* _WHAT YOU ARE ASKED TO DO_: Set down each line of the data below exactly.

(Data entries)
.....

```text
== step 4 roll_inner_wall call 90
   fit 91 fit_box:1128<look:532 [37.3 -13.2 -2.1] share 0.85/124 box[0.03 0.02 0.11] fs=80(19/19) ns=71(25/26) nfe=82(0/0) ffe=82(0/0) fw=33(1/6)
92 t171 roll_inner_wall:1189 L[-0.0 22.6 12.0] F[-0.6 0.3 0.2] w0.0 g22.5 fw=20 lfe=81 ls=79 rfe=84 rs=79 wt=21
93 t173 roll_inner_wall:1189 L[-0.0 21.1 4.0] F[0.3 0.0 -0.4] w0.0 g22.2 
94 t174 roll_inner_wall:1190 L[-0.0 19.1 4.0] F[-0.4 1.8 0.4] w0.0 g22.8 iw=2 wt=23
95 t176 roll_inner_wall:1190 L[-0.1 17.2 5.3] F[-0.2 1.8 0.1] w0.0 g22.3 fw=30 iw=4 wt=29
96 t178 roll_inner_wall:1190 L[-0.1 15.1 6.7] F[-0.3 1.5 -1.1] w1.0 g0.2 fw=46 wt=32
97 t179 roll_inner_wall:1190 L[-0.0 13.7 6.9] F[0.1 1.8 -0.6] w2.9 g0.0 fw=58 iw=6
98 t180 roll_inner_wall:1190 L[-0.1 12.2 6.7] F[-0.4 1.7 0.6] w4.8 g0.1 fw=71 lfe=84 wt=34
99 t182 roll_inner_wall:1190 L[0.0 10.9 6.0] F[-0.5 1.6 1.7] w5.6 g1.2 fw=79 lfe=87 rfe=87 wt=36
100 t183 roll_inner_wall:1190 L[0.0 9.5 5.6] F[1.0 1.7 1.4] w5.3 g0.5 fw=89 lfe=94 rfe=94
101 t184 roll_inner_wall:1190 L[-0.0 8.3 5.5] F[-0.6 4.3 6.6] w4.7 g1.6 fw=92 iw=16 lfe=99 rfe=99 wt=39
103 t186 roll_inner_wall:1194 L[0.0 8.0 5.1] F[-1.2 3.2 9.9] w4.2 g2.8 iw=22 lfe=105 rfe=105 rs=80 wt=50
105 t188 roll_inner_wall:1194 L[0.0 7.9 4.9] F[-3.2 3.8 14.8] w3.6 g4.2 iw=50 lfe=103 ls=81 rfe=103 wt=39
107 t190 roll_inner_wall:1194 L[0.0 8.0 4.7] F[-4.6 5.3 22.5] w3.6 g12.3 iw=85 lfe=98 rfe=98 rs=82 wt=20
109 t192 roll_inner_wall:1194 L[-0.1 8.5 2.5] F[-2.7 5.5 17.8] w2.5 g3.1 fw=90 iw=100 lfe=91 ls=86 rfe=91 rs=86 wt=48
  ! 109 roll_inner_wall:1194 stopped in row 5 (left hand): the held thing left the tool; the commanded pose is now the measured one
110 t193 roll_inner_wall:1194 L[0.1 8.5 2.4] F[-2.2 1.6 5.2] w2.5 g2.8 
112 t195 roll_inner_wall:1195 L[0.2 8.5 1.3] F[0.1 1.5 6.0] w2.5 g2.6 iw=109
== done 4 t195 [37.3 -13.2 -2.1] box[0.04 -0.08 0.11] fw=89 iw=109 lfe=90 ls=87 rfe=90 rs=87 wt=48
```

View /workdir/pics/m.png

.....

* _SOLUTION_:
```text
== step 4 roll_inner_wall call 90
   fit 91 fit_box:1128<look:532 [37.3 -13.2 -2.1] share 0.85/124 box[0.03 0.02 0.11] fs=80(19/19) ns=71(25/26) nfe=82(0/0) ffe=82(0/0) fw=33(1/6)
92 t171 roll_inner_wall:1189 L[-0.0 22.6 12.0] F[-0.6 0.3 0.2] w0.0 g22.5 fw=20 lfe=81 ls=79 rfe=84 rs=79 wt=21
93 t173 roll_inner_wall:1189 L[-0.0 21.1 4.0] F[0.3 0.0 -0.4] w0.0 g22.2 
94 t174 roll_inner_wall:1190 L[-0.0 19.1 4.0] F[-0.4 1.8 0.4] w0.0 g22.8 iw=2 wt=23
95 t176 roll_inner_wall:1190 L[-0.1 17.2 5.3] F[-0.2 1.8 0.1] w0.0 g22.3 fw=30 iw=4 wt=29
96 t178 roll_inner_wall:1190 L[-0.1 15.1 6.7] F[-0.3 1.5 -1.1] w1.0 g0.2 fw=46 wt=32
97 t179 roll_inner_wall:1190 L[-0.0 13.7 6.9] F[0.1 1.8 -0.6] w2.9 g0.0 fw=58 iw=6
98 t180 roll_inner_wall:1190 L[-0.1 12.2 6.7] F[-0.4 1.7 0.6] w4.8 g0.1 fw=71 lfe=84 wt=34
99 t182 roll_inner_wall:1190 L[0.0 10.9 6.0] F[-0.5 1.6 1.7] w5.6 g1.2 fw=79 lfe=87 rfe=87 wt=36
100 t183 roll_inner_wall:1190 L[0.0 9.5 5.6] F[1.0 1.7 1.4] w5.3 g0.5 fw=89 lfe=94 rfe=94
101 t184 roll_inner_wall:1190 L[-0.0 8.3 5.5] F[-0.6 4.3 6.6] w4.7 g1.6 fw=92 iw=16 lfe=99 rfe=99 wt=39
103 t186 roll_inner_wall:1194 L[0.0 8.0 5.1] F[-1.2 3.2 9.9] w4.2 g2.8 iw=22 lfe=105 rfe=105 rs=80 wt=50
105 t188 roll_inner_wall:1194 L[0.0 7.9 4.9] F[-3.2 3.8 14.8] w3.6 g4.2 iw=50 lfe=103 ls=81 rfe=103 wt=39
107 t190 roll_inner_wall:1194 L[0.0 8.0 4.7] F[-4.6 5.3 22.5] w3.6 g12.3 iw=85 lfe=98 rfe=98 rs=82 wt=20
109 t192 roll_inner_wall:1194 L[-0.1 8.5 2.5] F[-2.7 5.5 17.8] w2.5 g3.1 fw=90 iw=100 lfe=91 ls=86 rfe=91 rs=86 wt=48
  ! 109 roll_inner_wall:1194 stopped in row 5 (left hand): the held thing left the tool; the commanded pose is now the measured one
110 t193 roll_inner_wall:1194 L[0.1 8.5 2.4] F[-2.2 1.6 5.2] w2.5 g2.8 
112 t195 roll_inner_wall:1195 L[0.2 8.5 1.3] F[0.1 1.5 6.0] w2.5 g2.6 iw=109
== done 4 t195 [37.3 -13.2 -2.1] box[0.04 -0.08 0.11] fw=89 iw=109 lfe=90 ls=87 rfe=90 rs=87 wt=48
```

View /workdir/pics/m.png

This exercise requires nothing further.